8, passage des Gravilliers
Fr – 75003 Paris

téléphone + 33 1 42 78 04 84
contact@galeriesator.com
www.galeriesator.com

Portrait par Sabrina Silamo

Cinq ans, treize artistes : la galerie Sator a réussi à s'imposer face au pilier de l'impasse des Gravilliers, Christian Berst. Loin de l'outsider art défendu par son célèbre voisin, Vincent Sator a choisi de privilégier l'International art. Et de Yevgeniy Fiks à Nazanin Pouyandeh,  c'est un drapeau aux couleurs universelles qui flotte désormais dans le Marais.

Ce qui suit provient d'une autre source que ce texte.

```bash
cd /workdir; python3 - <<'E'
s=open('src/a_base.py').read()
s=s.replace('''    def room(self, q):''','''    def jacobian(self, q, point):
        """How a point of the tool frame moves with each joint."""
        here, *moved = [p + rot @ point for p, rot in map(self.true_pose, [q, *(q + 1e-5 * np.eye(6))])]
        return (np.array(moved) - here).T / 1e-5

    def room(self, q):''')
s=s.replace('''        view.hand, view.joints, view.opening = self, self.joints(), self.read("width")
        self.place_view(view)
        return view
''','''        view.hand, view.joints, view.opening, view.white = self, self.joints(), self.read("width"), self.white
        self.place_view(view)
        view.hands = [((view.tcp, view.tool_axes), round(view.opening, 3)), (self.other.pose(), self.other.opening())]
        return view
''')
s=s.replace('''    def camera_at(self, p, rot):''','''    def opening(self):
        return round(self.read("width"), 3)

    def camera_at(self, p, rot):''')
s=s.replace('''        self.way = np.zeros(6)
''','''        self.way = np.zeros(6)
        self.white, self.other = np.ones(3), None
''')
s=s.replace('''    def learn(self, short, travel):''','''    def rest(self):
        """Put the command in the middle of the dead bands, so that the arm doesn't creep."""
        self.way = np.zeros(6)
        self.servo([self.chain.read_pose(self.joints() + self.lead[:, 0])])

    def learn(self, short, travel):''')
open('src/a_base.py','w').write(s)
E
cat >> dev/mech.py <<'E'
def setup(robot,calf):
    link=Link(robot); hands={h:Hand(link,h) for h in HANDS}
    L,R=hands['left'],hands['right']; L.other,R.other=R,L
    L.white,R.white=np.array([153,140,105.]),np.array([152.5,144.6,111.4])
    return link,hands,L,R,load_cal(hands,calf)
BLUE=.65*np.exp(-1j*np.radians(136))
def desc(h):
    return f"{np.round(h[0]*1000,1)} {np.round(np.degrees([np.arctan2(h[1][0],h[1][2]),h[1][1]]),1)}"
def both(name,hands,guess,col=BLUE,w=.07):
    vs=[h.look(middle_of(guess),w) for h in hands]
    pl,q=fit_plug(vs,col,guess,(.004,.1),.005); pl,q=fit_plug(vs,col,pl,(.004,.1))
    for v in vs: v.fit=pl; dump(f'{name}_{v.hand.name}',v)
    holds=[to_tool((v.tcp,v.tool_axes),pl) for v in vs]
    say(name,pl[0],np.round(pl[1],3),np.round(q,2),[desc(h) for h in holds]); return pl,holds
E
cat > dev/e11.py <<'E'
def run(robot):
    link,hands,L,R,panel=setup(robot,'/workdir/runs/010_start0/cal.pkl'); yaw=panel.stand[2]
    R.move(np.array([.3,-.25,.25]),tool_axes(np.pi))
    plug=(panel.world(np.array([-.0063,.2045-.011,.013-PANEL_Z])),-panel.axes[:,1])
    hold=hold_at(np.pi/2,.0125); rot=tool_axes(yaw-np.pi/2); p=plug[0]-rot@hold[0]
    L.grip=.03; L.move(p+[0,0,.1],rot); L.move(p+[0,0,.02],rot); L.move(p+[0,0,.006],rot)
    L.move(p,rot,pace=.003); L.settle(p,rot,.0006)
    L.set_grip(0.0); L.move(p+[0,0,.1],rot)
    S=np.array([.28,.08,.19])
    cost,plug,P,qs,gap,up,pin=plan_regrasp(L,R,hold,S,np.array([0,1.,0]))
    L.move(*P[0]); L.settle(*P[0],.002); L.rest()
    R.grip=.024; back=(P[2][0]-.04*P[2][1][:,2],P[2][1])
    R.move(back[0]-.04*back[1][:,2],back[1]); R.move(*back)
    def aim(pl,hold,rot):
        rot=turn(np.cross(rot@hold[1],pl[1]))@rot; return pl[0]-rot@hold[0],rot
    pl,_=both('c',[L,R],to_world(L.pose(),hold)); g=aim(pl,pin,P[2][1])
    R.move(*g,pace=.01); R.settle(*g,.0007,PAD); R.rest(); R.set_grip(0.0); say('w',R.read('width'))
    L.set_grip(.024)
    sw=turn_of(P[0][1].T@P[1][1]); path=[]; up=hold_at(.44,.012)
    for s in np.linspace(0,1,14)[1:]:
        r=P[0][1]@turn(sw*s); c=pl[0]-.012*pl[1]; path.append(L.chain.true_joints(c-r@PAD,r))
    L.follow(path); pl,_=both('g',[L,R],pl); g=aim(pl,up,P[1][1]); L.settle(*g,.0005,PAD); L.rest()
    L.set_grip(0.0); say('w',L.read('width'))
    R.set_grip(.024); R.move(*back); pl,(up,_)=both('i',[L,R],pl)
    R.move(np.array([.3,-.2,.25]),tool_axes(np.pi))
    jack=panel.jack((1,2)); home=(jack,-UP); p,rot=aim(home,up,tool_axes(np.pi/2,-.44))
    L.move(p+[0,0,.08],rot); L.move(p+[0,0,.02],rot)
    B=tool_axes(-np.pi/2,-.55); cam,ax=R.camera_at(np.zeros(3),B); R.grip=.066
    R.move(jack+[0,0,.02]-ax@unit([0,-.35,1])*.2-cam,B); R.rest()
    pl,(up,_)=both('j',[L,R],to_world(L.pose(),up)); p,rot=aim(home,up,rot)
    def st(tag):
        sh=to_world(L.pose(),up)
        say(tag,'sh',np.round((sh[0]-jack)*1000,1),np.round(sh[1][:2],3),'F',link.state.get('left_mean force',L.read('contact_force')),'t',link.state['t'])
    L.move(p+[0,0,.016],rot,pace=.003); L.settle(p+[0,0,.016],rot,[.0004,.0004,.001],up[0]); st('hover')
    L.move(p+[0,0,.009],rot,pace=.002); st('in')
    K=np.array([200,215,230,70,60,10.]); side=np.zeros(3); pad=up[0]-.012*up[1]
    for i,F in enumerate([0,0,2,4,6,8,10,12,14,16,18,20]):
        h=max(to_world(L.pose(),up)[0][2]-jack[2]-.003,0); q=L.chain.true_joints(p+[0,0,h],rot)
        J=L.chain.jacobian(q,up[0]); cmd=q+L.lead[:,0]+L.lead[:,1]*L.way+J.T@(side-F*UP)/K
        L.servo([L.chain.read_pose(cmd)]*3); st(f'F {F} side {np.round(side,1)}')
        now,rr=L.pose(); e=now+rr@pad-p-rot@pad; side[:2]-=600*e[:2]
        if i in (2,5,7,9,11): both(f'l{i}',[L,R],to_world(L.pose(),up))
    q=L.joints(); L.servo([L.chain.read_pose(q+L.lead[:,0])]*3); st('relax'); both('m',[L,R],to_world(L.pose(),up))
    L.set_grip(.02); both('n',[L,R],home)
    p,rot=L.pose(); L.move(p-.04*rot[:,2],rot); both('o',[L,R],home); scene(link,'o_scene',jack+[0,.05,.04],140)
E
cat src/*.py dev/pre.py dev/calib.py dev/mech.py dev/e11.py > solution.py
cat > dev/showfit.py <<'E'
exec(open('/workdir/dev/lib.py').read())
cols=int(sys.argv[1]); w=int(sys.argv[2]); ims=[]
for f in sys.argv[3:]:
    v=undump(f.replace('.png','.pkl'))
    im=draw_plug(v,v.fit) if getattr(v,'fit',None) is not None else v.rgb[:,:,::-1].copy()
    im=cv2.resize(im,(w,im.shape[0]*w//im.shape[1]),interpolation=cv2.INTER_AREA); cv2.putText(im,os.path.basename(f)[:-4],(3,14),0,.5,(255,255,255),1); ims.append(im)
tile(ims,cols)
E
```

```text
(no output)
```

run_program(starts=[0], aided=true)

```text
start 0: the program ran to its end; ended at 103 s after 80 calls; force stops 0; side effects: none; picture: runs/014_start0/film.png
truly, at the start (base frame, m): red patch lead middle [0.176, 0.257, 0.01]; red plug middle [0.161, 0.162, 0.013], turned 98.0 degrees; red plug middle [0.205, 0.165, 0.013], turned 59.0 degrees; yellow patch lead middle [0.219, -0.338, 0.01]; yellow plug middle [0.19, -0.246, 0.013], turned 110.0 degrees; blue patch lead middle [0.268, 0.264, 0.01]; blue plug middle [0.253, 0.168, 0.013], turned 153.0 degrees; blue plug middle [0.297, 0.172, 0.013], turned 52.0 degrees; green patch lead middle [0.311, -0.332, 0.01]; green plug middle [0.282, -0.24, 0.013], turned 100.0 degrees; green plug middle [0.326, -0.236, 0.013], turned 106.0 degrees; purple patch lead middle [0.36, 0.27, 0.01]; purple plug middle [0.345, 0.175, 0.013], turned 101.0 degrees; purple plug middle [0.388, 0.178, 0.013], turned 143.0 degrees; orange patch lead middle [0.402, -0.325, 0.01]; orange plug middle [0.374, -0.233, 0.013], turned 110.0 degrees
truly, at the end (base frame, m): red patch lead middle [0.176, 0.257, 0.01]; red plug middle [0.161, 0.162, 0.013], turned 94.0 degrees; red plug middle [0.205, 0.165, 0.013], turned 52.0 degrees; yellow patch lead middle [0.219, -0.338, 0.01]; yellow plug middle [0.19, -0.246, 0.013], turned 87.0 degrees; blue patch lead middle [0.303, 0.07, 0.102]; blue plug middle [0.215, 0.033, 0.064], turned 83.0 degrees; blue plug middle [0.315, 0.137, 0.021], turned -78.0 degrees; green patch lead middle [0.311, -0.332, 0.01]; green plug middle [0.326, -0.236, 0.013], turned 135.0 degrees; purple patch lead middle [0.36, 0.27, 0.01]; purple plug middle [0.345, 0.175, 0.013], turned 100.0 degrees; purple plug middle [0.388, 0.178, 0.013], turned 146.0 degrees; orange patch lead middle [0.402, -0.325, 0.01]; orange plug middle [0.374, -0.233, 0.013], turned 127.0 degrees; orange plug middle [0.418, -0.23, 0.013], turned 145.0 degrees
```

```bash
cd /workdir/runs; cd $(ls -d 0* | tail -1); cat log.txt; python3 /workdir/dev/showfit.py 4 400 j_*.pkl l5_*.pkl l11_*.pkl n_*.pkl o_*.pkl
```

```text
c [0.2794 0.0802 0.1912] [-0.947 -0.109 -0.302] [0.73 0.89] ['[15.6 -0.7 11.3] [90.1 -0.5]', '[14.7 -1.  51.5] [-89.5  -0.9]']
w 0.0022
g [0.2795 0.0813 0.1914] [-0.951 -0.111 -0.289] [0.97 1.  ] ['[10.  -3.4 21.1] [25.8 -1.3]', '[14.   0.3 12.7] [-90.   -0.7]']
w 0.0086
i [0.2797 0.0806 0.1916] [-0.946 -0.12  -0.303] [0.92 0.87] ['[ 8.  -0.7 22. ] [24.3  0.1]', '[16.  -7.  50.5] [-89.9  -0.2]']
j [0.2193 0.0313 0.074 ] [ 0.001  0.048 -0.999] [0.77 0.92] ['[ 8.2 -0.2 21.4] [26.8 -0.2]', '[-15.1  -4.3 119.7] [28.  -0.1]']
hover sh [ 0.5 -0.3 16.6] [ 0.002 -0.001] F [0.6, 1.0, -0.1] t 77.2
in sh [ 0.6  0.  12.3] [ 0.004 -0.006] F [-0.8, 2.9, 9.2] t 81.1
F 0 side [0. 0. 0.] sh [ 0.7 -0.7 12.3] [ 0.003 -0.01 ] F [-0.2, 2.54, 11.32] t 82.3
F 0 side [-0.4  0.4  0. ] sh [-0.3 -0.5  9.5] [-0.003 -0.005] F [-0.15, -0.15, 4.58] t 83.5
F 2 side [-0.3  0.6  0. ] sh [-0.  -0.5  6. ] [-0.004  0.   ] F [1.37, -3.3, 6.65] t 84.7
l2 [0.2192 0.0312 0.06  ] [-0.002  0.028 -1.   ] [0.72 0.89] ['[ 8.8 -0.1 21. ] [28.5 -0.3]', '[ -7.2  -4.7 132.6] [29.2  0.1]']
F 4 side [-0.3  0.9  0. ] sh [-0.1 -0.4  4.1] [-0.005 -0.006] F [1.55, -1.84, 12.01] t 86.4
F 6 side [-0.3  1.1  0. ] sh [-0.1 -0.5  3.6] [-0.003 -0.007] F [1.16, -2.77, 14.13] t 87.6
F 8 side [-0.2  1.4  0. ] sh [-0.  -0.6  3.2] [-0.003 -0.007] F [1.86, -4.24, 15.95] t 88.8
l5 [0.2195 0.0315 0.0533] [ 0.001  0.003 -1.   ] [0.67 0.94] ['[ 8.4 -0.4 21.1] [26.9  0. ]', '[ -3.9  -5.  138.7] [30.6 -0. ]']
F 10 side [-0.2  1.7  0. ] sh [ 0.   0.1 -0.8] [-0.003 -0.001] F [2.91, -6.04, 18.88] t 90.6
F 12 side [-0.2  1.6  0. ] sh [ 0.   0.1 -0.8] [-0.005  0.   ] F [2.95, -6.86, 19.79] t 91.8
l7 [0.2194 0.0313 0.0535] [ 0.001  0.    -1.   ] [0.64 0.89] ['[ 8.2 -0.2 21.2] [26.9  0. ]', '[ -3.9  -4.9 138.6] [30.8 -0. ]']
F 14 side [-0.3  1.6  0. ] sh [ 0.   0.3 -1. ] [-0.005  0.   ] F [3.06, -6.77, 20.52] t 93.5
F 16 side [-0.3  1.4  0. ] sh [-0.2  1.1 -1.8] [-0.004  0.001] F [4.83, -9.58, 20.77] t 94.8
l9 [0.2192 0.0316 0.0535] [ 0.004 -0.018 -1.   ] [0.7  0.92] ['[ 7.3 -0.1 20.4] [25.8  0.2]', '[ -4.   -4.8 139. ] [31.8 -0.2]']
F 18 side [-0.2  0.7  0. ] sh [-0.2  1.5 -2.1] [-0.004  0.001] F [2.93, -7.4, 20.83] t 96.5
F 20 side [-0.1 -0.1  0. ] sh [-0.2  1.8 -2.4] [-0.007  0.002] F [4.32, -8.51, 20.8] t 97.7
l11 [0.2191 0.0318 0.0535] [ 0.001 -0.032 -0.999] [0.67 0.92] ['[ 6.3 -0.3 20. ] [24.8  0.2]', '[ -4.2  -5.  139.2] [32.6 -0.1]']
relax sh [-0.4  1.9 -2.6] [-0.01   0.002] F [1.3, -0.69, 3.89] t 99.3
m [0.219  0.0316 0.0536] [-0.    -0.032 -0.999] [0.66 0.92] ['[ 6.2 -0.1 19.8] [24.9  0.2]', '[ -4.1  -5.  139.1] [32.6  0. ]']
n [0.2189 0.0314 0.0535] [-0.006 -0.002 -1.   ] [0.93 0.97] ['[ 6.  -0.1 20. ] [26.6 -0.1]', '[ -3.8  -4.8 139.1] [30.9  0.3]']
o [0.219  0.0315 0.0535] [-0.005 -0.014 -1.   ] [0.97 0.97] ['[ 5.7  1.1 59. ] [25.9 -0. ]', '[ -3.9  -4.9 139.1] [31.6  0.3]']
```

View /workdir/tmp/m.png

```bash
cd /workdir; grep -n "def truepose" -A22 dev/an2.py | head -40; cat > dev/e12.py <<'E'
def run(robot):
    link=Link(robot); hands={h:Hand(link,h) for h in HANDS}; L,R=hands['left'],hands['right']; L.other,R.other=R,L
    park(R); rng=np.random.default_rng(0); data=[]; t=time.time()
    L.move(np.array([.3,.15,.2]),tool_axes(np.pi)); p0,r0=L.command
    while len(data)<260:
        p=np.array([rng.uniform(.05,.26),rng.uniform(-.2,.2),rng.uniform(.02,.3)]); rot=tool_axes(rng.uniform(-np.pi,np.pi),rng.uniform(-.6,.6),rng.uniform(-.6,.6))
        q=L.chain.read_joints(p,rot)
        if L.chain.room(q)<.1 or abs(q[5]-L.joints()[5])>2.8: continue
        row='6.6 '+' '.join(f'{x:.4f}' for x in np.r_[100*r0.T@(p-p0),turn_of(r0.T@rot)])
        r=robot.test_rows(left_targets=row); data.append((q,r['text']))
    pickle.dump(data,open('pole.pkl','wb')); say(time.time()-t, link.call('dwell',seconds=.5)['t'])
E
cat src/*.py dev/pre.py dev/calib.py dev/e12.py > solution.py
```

« Je suis le premier collectionneur de mes artistes »
Vincent Sator

 

Un étudiant studieux

Terrassé à la galerie des Offices par le fameux « Syndrôme de Stendhal », Vincent Sator découvre en ce jour de l'année 2000, face à L'Annonciation de Leonard de Vinci, que son destin se conjugue avec l'art. Sans faire du passé table rase, ce khâgneux quitte Florence pour Strasbourg et abandonne sa maîtrise d'histoire pour un master sur la construction européenne et la politique patrimoniale. Diplôme en poche, le jeune homme intègre le ministère de la Culture où il coordonne au niveau européen le « Printemps des Musées ». L'expérience, par trop bureaucratique, lui permet cependant de comprendre que la proximité des œuvres lui est essentielle. Il décide donc de se présenter au concours de conservateur du patrimoine, et consacre les deux années suivantes à étudier l'histoire de l'art, des origines aux années 1960. Mais ce travail acharné et solitaire, assez éloigné de ce que Vincent Sator nomme « la chose contemporaine », se solde par un échec : son profil « pluridisciplinaire » ne correspondant pas aux critères des jurés qui le recalent à l'oral.

 

De la Suisse à la Russie

« Puisque le public ne veut pas de moi, je choisis le privé », décrète Vincent Sator en décembre 2004. Il rencontre Marc Blondeau, courtier à Genève, et tout en étant persuadé que le marché de l'art ne lui convient pas, le suit en Suisse. Son stage d'initiation, prévu pour durer quatre mois, se prolonge une année entière. A l'issue de cette « expérience passionnante, humainement et professionnellement », l'intéressé réévalue son opinion à propos du métier de galeriste ; lui, le Sorbonnard, rebuté par l'aspect financier de cette profession, admet apprécier la richesse des échanges avec les artistes et les collectionneurs. Il revient à Paris, surqualifié, surdiplômé, mais ne trouve aucun poste. L'Américaine Dianne Beal, spécialiste de la première avant-garde russe, décide de lui donner sa chance. Ensemble, ils inaugurent en 2007 la galerie Blue Square, à proximité de Thaddaeus Ropac et de Karsten Greve, rue Debelleyme, dans le Marais. Quelques mois plus tard, la faillite de Lehman Brothers – ayant entraîné la raréfaction des collectionneurs – met fin en 2010 à l'aventure Blue Square. Qu'importe Vincent Sator a trouvé sa voie. Sans perdre de temps, il ouvre sa propre galerie avec deux artistes de Blue Square, Alexeï Vassiliev et Yevgeniy Fiks, que bientôt rejoints par Yu Hirai, Muriel Décaillet, Raphaël Denis et Gabriel Leger.

 

2011, l'année décisive

Vincent Sator ne quitte pas le quartier du Marais qu'il estime plus propice aux artistes émergents que Saint Germain.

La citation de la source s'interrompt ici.